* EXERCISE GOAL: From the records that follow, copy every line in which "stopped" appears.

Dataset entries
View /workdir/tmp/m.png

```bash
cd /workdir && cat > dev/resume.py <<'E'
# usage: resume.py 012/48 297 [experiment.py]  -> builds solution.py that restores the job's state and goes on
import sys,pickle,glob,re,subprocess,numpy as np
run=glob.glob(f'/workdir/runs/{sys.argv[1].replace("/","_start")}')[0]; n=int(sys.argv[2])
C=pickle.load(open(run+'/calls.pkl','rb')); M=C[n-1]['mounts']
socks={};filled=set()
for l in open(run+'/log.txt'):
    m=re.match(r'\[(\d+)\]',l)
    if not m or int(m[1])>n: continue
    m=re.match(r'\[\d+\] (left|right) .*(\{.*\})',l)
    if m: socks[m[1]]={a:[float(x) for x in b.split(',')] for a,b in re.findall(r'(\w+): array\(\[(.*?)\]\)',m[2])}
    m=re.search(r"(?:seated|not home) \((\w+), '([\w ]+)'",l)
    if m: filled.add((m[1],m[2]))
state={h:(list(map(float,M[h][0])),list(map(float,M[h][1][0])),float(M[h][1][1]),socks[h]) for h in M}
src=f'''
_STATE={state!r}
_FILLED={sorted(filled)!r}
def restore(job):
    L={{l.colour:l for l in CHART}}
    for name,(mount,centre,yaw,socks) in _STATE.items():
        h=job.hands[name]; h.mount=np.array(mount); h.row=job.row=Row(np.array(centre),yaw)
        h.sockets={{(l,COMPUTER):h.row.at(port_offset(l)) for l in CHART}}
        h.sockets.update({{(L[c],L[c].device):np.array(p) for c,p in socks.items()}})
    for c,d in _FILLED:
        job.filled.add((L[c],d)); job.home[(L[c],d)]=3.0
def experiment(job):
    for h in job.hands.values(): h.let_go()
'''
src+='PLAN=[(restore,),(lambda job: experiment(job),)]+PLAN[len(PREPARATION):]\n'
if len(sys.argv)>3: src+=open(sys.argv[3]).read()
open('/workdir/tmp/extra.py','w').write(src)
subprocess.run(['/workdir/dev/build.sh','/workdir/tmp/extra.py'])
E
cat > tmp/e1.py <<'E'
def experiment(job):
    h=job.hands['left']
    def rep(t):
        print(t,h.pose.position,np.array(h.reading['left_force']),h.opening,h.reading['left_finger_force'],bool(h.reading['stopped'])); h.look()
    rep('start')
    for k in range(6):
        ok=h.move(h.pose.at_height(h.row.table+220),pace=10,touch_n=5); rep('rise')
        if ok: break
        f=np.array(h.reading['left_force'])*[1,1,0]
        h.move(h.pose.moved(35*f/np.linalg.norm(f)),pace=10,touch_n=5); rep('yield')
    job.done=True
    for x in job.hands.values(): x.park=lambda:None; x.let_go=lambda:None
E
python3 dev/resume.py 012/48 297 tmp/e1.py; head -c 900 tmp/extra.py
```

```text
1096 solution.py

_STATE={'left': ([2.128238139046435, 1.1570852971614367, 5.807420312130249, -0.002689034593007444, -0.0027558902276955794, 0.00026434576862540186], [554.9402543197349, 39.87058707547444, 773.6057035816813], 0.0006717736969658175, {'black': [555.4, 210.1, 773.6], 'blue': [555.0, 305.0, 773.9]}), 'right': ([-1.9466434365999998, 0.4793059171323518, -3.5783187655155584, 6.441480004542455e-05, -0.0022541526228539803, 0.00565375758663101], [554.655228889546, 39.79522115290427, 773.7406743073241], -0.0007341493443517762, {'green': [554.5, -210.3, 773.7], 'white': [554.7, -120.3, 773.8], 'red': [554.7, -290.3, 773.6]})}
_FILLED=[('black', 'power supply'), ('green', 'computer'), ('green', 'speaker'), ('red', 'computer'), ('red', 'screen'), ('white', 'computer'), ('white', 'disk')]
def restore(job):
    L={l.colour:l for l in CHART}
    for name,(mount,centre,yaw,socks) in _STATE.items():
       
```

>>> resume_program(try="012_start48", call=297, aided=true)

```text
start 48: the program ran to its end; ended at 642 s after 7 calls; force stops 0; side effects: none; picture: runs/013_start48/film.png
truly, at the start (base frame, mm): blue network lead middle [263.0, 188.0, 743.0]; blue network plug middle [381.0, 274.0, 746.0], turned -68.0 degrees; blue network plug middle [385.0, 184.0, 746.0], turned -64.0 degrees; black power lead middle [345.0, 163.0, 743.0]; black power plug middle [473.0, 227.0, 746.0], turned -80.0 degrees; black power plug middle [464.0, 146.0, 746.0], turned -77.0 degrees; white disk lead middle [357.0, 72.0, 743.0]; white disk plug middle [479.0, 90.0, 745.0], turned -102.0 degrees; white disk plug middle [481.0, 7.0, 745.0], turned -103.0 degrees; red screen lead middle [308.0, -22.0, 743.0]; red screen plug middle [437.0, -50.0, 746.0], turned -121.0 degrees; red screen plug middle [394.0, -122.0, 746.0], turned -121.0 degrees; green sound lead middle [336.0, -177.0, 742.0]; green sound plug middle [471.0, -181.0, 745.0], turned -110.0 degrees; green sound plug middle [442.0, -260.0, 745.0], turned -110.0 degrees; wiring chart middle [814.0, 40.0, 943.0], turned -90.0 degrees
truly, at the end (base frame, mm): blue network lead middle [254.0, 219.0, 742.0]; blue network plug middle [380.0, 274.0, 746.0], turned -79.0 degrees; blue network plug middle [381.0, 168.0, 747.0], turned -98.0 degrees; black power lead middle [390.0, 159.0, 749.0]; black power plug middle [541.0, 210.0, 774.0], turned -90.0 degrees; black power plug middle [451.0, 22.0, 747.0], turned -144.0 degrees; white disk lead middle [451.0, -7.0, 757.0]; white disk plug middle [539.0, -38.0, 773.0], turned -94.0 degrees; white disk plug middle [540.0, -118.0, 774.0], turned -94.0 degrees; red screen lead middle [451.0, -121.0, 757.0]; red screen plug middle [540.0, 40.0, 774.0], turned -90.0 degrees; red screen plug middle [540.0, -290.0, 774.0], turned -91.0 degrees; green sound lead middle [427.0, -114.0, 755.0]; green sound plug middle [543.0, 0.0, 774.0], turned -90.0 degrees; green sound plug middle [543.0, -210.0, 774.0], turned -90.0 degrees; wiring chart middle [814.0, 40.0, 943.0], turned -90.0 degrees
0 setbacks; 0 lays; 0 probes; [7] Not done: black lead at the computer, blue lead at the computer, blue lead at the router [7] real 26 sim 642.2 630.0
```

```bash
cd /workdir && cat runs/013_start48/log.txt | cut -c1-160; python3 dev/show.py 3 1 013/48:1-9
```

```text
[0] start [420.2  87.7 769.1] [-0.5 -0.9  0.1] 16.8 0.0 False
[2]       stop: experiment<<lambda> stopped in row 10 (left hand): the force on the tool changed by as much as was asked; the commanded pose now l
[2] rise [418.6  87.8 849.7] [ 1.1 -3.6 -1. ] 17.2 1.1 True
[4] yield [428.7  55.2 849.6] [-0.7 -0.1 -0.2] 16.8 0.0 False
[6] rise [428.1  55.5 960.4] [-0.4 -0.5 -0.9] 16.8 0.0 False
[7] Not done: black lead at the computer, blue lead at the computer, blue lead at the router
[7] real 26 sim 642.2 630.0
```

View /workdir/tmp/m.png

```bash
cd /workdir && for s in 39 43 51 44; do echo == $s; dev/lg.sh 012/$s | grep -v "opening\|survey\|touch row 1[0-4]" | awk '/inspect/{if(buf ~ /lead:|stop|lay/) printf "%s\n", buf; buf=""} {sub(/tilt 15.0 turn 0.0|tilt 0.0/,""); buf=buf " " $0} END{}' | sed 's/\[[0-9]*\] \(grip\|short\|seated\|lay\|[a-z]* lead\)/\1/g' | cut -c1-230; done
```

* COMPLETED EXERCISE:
        print(t,h.pose.position,np.array(h.reading['left_force']),h.opening,h.reading['left_finger_force'],bool(h.reading['stopped'])); h.look()
[2]       stop: experiment<<lambda> stopped in row 10 (left hand): the force on the tool changed by as much as was asked; the commanded pose now l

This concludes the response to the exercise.